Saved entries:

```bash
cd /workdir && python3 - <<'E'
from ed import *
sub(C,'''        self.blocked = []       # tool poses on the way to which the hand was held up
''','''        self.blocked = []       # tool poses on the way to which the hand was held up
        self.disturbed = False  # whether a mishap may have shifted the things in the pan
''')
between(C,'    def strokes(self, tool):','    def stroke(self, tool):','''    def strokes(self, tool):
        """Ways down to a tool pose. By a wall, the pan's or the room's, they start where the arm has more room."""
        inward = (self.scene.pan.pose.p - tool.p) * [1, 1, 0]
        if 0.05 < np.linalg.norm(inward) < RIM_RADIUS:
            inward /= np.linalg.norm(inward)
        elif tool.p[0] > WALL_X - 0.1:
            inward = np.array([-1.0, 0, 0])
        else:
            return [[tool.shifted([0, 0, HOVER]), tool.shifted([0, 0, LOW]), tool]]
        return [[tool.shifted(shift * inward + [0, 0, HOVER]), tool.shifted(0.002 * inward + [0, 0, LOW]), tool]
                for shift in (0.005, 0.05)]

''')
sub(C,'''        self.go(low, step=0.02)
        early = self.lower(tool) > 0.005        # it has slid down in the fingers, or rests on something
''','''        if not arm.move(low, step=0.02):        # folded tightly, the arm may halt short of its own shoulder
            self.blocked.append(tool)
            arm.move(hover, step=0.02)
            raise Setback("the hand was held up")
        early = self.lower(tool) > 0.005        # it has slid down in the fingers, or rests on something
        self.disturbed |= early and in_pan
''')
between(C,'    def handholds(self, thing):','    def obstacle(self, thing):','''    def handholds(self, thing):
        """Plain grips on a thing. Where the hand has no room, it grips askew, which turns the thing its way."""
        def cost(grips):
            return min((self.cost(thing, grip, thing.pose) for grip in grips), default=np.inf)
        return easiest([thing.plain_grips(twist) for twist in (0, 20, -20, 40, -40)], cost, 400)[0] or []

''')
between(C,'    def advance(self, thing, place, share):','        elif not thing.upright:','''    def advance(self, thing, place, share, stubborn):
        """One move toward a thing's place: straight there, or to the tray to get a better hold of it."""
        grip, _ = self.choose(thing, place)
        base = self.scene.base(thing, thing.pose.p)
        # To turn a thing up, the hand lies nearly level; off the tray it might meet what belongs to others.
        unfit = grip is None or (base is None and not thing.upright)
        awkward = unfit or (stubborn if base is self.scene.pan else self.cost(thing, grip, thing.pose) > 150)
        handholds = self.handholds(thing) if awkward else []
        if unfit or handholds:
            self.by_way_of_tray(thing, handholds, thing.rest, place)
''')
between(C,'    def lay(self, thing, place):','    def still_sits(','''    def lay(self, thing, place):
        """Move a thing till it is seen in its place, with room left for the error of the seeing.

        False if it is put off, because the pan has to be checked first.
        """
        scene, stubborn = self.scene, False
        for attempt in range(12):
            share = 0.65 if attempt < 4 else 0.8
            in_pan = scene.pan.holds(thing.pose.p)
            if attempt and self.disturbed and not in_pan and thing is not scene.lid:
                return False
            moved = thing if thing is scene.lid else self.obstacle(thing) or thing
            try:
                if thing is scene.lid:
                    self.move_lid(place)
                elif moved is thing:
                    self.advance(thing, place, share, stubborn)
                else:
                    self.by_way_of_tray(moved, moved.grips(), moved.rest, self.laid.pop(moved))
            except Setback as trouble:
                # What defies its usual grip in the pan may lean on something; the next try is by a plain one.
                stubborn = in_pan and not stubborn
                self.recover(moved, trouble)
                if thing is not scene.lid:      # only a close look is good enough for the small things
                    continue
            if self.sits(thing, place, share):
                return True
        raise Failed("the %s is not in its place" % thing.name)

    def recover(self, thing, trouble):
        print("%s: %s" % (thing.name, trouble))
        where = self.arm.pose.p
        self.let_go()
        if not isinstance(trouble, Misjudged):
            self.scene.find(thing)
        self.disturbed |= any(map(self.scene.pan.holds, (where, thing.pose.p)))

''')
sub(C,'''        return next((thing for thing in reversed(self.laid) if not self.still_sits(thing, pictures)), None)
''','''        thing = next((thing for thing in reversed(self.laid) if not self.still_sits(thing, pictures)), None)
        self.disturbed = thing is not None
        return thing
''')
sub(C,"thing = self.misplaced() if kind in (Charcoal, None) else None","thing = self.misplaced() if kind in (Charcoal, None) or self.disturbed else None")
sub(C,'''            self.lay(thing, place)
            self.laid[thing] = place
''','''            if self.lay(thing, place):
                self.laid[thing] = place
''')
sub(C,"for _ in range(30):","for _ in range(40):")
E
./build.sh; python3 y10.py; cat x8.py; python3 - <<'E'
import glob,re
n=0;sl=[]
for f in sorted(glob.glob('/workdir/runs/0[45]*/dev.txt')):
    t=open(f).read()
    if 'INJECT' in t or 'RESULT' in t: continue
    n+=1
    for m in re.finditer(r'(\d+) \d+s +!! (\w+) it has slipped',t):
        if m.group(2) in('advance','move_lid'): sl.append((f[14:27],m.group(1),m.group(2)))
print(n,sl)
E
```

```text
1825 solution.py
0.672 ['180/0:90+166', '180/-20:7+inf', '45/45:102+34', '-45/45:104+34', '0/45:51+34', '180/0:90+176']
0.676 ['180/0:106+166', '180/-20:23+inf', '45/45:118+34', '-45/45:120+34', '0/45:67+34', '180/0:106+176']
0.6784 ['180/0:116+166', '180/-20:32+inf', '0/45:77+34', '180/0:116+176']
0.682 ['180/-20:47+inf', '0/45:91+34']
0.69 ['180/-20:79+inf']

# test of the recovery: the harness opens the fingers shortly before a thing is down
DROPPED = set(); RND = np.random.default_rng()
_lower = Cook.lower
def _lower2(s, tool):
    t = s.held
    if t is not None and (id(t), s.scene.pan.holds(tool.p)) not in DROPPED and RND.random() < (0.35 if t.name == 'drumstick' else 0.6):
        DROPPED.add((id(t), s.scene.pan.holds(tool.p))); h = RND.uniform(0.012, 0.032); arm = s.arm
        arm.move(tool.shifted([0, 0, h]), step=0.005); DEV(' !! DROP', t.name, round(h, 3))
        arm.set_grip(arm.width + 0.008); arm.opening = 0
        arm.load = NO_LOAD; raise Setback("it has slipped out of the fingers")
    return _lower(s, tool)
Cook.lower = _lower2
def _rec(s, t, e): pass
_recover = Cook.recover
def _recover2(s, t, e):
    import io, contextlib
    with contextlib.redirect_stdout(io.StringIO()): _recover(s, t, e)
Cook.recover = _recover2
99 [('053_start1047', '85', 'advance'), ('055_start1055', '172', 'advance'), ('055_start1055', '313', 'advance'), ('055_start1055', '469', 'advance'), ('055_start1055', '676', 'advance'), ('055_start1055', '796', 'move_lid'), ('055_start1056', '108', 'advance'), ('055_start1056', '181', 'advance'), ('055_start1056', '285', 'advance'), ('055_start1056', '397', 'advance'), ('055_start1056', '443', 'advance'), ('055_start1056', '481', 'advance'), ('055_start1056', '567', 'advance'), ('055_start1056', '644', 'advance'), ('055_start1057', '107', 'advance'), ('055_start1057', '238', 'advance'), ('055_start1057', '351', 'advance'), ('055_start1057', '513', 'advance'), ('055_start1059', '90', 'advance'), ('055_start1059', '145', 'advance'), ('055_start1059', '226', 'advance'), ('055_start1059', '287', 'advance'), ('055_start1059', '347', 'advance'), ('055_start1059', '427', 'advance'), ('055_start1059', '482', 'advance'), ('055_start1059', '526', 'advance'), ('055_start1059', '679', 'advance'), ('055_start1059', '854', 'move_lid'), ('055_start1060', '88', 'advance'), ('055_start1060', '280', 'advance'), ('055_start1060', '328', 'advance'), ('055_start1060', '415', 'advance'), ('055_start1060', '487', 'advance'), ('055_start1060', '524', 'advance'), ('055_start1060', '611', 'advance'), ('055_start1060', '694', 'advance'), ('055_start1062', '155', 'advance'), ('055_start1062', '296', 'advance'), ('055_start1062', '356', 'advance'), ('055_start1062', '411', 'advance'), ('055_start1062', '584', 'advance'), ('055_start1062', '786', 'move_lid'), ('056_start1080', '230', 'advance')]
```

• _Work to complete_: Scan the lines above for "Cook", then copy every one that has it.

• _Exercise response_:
_lower = Cook.lower
Cook.lower = _lower2
_recover = Cook.recover
Cook.recover = _recover2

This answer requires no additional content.